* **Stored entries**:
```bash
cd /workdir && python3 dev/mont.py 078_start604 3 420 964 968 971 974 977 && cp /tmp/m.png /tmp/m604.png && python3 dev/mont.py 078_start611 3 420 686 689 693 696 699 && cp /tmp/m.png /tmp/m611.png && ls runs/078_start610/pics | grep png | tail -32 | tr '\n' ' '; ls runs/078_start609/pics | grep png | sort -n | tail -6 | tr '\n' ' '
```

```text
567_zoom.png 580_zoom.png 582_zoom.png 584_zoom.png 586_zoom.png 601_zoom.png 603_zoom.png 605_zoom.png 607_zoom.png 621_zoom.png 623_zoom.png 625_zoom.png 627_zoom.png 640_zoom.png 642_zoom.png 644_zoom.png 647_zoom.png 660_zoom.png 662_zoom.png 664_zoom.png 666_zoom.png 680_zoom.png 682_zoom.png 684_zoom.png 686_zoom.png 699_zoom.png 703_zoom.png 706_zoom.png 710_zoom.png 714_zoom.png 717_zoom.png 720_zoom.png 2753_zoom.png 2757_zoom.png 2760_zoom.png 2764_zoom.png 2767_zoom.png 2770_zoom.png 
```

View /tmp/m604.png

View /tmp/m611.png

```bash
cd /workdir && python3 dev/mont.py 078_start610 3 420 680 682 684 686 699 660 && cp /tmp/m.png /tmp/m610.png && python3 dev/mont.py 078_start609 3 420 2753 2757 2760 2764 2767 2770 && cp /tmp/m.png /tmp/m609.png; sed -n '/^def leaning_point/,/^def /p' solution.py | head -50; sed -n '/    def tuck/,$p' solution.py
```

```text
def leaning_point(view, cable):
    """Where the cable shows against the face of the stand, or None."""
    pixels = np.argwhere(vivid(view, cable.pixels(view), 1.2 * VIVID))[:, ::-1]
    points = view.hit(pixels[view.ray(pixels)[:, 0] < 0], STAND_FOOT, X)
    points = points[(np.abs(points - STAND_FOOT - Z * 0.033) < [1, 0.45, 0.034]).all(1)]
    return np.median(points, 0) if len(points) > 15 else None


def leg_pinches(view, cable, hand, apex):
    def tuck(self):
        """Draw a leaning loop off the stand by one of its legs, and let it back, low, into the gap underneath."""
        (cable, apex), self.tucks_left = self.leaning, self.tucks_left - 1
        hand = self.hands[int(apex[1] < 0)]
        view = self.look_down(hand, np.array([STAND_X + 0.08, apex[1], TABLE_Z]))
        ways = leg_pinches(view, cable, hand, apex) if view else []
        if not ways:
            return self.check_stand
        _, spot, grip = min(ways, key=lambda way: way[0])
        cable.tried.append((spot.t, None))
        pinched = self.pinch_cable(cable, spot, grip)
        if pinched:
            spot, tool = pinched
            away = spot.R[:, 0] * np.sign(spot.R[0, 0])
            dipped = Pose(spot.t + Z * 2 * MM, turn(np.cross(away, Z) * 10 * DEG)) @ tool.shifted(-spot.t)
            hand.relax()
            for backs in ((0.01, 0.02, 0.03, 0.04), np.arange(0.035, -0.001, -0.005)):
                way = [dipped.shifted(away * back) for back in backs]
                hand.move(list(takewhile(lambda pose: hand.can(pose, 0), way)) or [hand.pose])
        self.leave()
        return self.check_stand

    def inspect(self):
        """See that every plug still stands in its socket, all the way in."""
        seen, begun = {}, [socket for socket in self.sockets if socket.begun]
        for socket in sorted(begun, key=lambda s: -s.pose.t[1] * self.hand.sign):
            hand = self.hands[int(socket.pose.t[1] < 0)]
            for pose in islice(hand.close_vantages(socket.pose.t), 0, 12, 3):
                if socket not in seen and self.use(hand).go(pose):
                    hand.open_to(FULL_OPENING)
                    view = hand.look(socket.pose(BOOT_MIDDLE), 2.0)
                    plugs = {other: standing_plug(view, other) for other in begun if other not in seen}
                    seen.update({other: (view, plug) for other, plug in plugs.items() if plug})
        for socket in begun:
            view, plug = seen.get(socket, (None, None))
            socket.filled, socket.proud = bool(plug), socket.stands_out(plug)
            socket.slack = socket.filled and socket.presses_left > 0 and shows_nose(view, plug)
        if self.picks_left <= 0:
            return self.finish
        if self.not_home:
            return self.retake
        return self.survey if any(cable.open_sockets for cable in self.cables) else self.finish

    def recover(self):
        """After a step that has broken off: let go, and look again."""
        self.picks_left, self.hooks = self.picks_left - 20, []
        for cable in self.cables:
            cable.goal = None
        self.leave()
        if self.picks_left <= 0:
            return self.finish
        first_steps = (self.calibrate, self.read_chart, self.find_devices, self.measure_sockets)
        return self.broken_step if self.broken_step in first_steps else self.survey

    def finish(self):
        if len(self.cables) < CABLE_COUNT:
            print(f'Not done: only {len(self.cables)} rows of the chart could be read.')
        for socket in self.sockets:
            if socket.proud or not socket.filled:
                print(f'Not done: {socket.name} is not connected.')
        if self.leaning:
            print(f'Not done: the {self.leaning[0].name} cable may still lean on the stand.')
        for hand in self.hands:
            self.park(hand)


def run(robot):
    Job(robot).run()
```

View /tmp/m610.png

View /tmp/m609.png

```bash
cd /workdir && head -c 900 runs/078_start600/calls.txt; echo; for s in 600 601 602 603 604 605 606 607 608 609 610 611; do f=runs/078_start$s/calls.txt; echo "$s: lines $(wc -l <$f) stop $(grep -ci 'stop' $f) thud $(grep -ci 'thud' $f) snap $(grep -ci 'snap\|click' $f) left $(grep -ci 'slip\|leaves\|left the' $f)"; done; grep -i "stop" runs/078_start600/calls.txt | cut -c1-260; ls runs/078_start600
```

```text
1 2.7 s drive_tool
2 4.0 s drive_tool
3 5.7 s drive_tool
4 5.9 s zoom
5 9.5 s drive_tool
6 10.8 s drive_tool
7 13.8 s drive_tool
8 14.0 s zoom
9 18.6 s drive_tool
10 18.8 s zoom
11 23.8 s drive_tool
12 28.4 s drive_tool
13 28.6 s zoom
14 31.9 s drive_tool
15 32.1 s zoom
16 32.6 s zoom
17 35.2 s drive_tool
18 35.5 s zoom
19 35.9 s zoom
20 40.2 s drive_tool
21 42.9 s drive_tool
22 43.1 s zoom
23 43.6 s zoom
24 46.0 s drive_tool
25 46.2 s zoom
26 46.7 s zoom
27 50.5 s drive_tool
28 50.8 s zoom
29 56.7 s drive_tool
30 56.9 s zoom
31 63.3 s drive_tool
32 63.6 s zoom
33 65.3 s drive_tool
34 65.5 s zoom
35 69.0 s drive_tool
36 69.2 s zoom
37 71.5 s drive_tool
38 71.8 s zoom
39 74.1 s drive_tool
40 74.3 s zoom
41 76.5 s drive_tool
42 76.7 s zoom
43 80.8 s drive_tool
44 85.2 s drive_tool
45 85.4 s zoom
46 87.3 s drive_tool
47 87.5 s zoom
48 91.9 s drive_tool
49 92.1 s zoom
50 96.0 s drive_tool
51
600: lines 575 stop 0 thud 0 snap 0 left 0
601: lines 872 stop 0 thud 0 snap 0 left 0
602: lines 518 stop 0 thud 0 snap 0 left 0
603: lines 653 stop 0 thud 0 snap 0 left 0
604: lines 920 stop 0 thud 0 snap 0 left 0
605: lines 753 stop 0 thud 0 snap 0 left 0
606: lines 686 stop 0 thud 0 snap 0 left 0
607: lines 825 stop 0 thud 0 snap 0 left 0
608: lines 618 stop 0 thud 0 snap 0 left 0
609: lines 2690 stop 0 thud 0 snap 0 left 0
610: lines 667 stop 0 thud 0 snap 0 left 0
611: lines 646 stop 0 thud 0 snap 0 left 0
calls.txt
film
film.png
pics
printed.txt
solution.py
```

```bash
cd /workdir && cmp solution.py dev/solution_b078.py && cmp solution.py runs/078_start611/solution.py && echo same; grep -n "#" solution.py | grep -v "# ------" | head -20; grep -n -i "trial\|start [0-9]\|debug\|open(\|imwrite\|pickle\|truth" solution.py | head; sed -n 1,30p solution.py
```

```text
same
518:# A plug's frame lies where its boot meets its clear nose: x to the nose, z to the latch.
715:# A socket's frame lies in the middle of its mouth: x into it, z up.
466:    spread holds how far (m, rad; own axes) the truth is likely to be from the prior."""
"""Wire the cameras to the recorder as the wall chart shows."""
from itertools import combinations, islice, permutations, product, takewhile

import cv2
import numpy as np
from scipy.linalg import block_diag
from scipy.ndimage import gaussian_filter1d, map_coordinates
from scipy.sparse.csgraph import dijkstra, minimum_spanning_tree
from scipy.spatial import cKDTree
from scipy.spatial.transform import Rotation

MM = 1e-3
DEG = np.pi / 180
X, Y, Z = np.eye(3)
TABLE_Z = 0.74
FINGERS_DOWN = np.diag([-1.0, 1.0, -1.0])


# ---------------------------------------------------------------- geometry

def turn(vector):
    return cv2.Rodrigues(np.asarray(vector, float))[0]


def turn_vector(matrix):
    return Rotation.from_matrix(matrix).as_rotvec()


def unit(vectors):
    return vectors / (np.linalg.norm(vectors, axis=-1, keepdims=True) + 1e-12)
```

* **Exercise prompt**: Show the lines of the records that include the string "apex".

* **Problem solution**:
def leg_pinches(view, cable, hand, apex):
        (cable, apex), self.tucks_left = self.leaning, self.tucks_left - 1
        hand = self.hands[int(apex[1] < 0)]
        view = self.look_down(hand, np.array([STAND_X + 0.08, apex[1], TABLE_Z]))
        ways = leg_pinches(view, cable, hand, apex) if view else []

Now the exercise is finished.